So, OK, yeah. The country did whatever that was, and now we’re in a similar place to where we were after the 2019 election.

Justin Trudeau is prime minister, with current predictions giving him about as many seats as when he called this thing back in August. Erin O’Toole is still Conservative leader, as of publication, but the party saw little change from what he started the election with. Jagmeet Singh’s NDP is more or less where they were, too. You could be forgiven for wondering if an election even happened.

It was a campaign of small ideas that gave us a result of small changes. Some old names were shuffled away and some new ones brought in, but the overall count remains just about the same. The story of this election is more about what it wasn’t about than whatever bullshit it was.

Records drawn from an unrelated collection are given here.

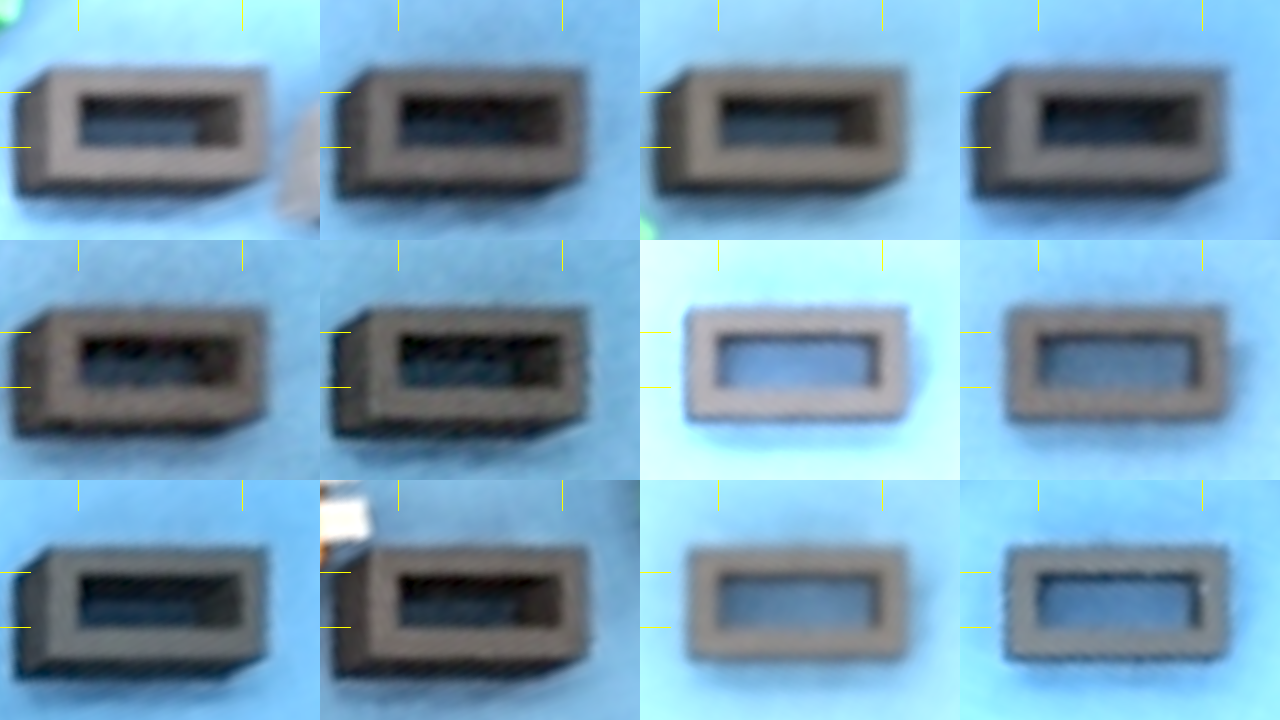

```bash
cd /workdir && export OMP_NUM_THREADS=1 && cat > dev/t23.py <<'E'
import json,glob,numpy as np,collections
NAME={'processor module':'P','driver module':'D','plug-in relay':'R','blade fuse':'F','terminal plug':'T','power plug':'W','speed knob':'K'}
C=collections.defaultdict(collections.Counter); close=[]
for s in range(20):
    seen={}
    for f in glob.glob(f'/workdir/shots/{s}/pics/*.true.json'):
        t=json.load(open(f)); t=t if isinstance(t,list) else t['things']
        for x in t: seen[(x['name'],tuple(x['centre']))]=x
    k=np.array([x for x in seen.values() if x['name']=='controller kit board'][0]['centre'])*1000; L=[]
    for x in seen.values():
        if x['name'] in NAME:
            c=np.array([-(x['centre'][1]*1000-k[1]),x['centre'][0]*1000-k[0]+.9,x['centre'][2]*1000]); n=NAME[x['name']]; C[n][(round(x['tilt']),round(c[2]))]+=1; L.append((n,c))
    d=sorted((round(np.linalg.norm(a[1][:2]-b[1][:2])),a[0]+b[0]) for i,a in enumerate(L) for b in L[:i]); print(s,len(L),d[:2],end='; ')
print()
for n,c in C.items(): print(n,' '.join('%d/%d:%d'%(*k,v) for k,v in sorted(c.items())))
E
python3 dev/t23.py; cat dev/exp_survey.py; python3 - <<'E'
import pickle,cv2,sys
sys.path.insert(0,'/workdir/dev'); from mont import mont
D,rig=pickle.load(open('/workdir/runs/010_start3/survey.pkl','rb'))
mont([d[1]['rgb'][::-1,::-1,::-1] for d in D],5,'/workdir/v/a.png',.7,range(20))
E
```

There are two massive crises facing all of us at the moment: the pandemic and climate change. And you honestly wouldn’t know that if the debates and the election were your only points of reference. There seems to be more elite panic over China and the chaotic withdrawal from Afghanistan than over a virus still rampaging out of control in large parts of the country and a world on fire. It was impossible to watch the election and find a way to connect it to the world around us.

This could have been an election focused on confronting the fact that more than 27,400 people and counting are dead due to the pandemic, and consider what we might do to make good on their loss.

How, after all this, did long-term care not become an issue at all? Instead, the Tory candidate in Thornhill, Ont., Melissa Lantsman, who was a long-term care home lobbyist, won her riding with somewhere around half the vote.

How did the fate of refugees, from the parts of the world already affected by climate change, not make it on the agenda?

How was the housing debate a contest for who could devise the most convoluted plans to hand home buyers money?

How did the drug toxicity crisis fail to have any impact?

How can you look at this election and not think this country is anything but broken?

How can the people running this country look in the mirror the day after this mess and say they’re capable of handling the various nightmares bearing down on us?

All of us face a series of long-term problems that our political leaders aren’t even bothering to face up to. And so, naturally, they hold an election about the dumbest shit imaginable. At the start of this thing, Trudeau said this was the most important election since 1945. And yet we got what, exactly? A fumbled quest for a Liberal majority.

It can’t be overstated how much the Liberal party screwed itself by calling an election and seemingly having no idea why they did so. There was no plan for what they wanted to do and no big picture ask or promise to offer. Trudeau and his party set the vapid tone for the last five weeks, so this is mostly their fault. But not entirely.

On the left — well, “the left” — the NDP has once again failed to determine what sort of party it wants to be. Singh is a charming and engaging presence, but his policy book seemed weak and shallow. Worse, his campaign was tied down by decisions made by provincial NDP leaders that run contrary to his stated values. But not so contrary that he’d call them out. It’s a party that bills itself as progressive, except where it wins elections — then it’s hardly different from the Liberals.

The Conservatives tried to make the case they were some throwback to the Progressive Conservatives. O’Toole’s concession speech was more a rallying cry for his party to stick with him, and give him a shot at achieving his middle-school ambition of becoming prime minister. It’s not clear they will.

Further to the right, the People’s Party of Canada managed to more than double the number of votes than the Green Party, and triple their 2019 outcome. The Greens, for their part, won two seats, one less than 2019. Leader Annamie Paul, meanwhile, came in fourth in her Toronto riding, losing out to even a Conservative. This was the third-straight time she’s lost in the riding. Make of that what you will.

It’s over and done with now. What comes next isn’t particularly inspiring. Canada is fundamentally rotten, and nothing that happened yesterday will fix it.